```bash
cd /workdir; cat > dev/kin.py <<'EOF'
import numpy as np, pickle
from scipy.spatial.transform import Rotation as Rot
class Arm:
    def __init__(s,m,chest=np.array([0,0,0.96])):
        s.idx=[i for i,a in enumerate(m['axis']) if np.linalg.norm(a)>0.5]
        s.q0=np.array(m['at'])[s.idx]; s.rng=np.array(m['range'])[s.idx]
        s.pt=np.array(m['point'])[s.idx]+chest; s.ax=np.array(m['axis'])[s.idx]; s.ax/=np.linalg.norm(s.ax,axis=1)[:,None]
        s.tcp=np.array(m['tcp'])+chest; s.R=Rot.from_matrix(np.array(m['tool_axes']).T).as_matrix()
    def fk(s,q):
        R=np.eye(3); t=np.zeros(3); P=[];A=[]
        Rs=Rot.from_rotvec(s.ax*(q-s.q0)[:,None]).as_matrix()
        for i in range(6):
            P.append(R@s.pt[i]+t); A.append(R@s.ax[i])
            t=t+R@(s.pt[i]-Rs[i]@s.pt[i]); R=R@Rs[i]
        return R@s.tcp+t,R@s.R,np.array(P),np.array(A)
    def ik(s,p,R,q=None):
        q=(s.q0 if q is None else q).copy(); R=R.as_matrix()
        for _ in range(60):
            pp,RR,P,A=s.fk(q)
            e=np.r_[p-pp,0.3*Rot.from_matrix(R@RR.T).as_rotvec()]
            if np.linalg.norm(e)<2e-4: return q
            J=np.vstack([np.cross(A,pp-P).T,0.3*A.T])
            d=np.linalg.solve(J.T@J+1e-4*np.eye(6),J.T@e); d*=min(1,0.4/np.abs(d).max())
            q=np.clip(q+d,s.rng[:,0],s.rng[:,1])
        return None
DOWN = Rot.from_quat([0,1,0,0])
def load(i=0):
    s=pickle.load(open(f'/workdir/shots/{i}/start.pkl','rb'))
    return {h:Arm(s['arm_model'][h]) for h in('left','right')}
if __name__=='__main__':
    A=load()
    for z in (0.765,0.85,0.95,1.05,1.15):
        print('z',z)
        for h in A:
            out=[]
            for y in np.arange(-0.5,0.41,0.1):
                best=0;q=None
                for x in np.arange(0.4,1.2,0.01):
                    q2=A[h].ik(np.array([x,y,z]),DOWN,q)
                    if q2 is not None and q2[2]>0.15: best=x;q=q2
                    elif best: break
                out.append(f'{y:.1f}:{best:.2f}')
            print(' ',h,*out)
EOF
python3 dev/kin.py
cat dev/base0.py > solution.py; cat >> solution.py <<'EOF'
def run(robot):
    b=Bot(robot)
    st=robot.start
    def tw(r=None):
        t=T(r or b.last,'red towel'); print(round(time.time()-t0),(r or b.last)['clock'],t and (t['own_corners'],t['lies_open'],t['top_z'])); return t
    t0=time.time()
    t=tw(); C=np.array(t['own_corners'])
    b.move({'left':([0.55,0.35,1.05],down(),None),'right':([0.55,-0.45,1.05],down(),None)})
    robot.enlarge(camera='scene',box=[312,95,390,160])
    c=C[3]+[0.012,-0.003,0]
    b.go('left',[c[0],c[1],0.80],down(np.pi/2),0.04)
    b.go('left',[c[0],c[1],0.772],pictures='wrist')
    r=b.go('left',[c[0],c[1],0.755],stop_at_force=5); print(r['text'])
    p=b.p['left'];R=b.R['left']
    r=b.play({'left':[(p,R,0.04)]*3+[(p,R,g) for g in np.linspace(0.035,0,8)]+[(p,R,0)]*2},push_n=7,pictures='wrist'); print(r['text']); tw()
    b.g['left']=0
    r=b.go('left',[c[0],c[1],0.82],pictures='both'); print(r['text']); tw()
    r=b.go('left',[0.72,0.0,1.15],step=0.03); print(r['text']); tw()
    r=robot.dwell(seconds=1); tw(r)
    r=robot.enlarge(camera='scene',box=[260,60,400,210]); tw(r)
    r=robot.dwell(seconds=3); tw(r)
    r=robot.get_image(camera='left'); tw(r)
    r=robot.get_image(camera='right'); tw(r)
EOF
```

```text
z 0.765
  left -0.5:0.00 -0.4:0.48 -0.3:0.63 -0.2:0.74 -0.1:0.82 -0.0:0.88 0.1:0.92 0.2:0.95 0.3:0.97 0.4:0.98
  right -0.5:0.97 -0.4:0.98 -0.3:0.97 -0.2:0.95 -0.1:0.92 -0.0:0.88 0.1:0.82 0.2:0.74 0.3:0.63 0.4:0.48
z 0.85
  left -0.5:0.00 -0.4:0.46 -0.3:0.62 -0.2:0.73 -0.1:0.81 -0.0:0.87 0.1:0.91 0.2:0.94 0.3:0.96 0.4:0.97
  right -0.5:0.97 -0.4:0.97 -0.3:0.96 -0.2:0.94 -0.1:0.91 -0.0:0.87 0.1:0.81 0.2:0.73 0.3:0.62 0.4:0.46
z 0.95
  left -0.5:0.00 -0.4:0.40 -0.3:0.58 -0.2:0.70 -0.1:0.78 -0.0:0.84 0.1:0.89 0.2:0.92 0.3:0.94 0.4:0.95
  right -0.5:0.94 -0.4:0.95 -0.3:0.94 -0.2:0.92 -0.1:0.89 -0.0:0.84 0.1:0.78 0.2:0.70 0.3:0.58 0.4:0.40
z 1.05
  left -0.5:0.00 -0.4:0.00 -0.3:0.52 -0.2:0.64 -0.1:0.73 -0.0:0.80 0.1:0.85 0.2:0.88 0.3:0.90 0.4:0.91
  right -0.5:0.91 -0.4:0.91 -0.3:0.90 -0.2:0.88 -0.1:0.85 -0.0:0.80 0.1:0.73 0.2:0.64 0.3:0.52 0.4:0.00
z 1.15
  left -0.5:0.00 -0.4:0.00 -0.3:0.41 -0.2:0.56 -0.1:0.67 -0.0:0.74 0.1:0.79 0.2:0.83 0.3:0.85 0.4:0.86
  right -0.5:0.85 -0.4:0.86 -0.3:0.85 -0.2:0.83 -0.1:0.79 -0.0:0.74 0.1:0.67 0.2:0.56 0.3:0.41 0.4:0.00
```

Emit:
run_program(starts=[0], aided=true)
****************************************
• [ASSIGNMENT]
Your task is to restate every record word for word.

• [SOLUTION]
```bash
cd /workdir; cat > dev/kin.py <<'EOF'
import numpy as np, pickle
from scipy.spatial.transform import Rotation as Rot
class Arm:
    def __init__(s,m,chest=np.array([0,0,0.96])):
        s.idx=[i for i,a in enumerate(m['axis']) if np.linalg.norm(a)>0.5]
        s.q0=np.array(m['at'])[s.idx]; s.rng=np.array(m['range'])[s.idx]
        s.pt=np.array(m['point'])[s.idx]+chest; s.ax=np.array(m['axis'])[s.idx]; s.ax/=np.linalg.norm(s.ax,axis=1)[:,None]
        s.tcp=np.array(m['tcp'])+chest; s.R=Rot.from_matrix(np.array(m['tool_axes']).T).as_matrix()
    def fk(s,q):
        R=np.eye(3); t=np.zeros(3); P=[];A=[]
        Rs=Rot.from_rotvec(s.ax*(q-s.q0)[:,None]).as_matrix()
        for i in range(6):
            P.append(R@s.pt[i]+t); A.append(R@s.ax[i])
            t=t+R@(s.pt[i]-Rs[i]@s.pt[i]); R=R@Rs[i]
        return R@s.tcp+t,R@s.R,np.array(P),np.array(A)
    def ik(s,p,R,q=None):
        q=(s.q0 if q is None else q).copy(); R=R.as_matrix()
        for _ in range(60):
            pp,RR,P,A=s.fk(q)
            e=np.r_[p-pp,0.3*Rot.from_matrix(R@RR.T).as_rotvec()]
            if np.linalg.norm(e)<2e-4: return q
            J=np.vstack([np.cross(A,pp-P).T,0.3*A.T])
            d=np.linalg.solve(J.T@J+1e-4*np.eye(6),J.T@e); d*=min(1,0.4/np.abs(d).max())
            q=np.clip(q+d,s.rng[:,0],s.rng[:,1])
        return None
DOWN = Rot.from_quat([0,1,0,0])
def load(i=0):
    s=pickle.load(open(f'/workdir/shots/{i}/start.pkl','rb'))
    return {h:Arm(s['arm_model'][h]) for h in('left','right')}
if __name__=='__main__':
    A=load()
    for z in (0.765,0.85,0.95,1.05,1.15):
        print('z',z)
        for h in A:
            out=[]
            for y in np.arange(-0.5,0.41,0.1):
                best=0;q=None
                for x in np.arange(0.4,1.2,0.01):
                    q2=A[h].ik(np.array([x,y,z]),DOWN,q)
                    if q2 is not None and q2[2]>0.15: best=x;q=q2
                    elif best: break
                out.append(f'{y:.1f}:{best:.2f}')
            print(' ',h,*out)
EOF
python3 dev/kin.py
cat dev/base0.py > solution.py; cat >> solution.py <<'EOF'
def run(robot):
    b=Bot(robot)
    st=robot.start
    def tw(r=None):
        t=T(r or b.last,'red towel'); print(round(time.time()-t0),(r or b.last)['clock'],t and (t['own_corners'],t['lies_open'],t['top_z'])); return t
    t0=time.time()
    t=tw(); C=np.array(t['own_corners'])
    b.move({'left':([0.55,0.35,1.05],down(),None),'right':([0.55,-0.45,1.05],down(),None)})
    robot.enlarge(camera='scene',box=[312,95,390,160])
    c=C[3]+[0.012,-0.003,0]
    b.go('left',[c[0],c[1],0.80],down(np.pi/2),0.04)
    b.go('left',[c[0],c[1],0.772],pictures='wrist')
    r=b.go('left',[c[0],c[1],0.755],stop_at_force=5); print(r['text'])
    p=b.p['left'];R=b.R['left']
    r=b.play({'left':[(p,R,0.04)]*3+[(p,R,g) for g in np.linspace(0.035,0,8)]+[(p,R,0)]*2},push_n=7,pictures='wrist'); print(r['text']); tw()
    b.g['left']=0
    r=b.go('left',[c[0],c[1],0.82],pictures='both'); print(r['text']); tw()
    r=b.go('left',[0.72,0.0,1.15],step=0.03); print(r['text']); tw()
    r=robot.dwell(seconds=1); tw(r)
    r=robot.enlarge(camera='scene',box=[260,60,400,210]); tw(r)
    r=robot.dwell(seconds=3); tw(r)
    r=robot.get_image(camera='left'); tw(r)
    r=robot.get_image(camera='right'); tw(r)
EOF
```

```text
z 0.765
  left -0.5:0.00 -0.4:0.48 -0.3:0.63 -0.2:0.74 -0.1:0.82 -0.0:0.88 0.1:0.92 0.2:0.95 0.3:0.97 0.4:0.98
  right -0.5:0.97 -0.4:0.98 -0.3:0.97 -0.2:0.95 -0.1:0.92 -0.0:0.88 0.1:0.82 0.2:0.74 0.3:0.63 0.4:0.48
z 0.85
  left -0.5:0.00 -0.4:0.46 -0.3:0.62 -0.2:0.73 -0.1:0.81 -0.0:0.87 0.1:0.91 0.2:0.94 0.3:0.96 0.4:0.97
  right -0.5:0.97 -0.4:0.97 -0.3:0.96 -0.2:0.94 -0.1:0.91 -0.0:0.87 0.1:0.81 0.2:0.73 0.3:0.62 0.4:0.46
z 0.95
  left -0.5:0.00 -0.4:0.40 -0.3:0.58 -0.2:0.70 -0.1:0.78 -0.0:0.84 0.1:0.89 0.2:0.92 0.3:0.94 0.4:0.95
  right -0.5:0.94 -0.4:0.95 -0.3:0.94 -0.2:0.92 -0.1:0.89 -0.0:0.84 0.1:0.78 0.2:0.70 0.3:0.58 0.4:0.40
z 1.05
  left -0.5:0.00 -0.4:0.00 -0.3:0.52 -0.2:0.64 -0.1:0.73 -0.0:0.80 0.1:0.85 0.2:0.88 0.3:0.90 0.4:0.91
  right -0.5:0.91 -0.4:0.91 -0.3:0.90 -0.2:0.88 -0.1:0.85 -0.0:0.80 0.1:0.73 0.2:0.64 0.3:0.52 0.4:0.00
z 1.15
  left -0.5:0.00 -0.4:0.00 -0.3:0.41 -0.2:0.56 -0.1:0.67 -0.0:0.74 0.1:0.79 0.2:0.83 0.3:0.85 0.4:0.86
  right -0.5:0.85 -0.4:0.86 -0.3:0.85 -0.2:0.83 -0.1:0.79 -0.0:0.74 0.1:0.67 0.2:0.56 0.3:0.41 0.4:0.00
```

Emit:
run_program(starts=[0], aided=true)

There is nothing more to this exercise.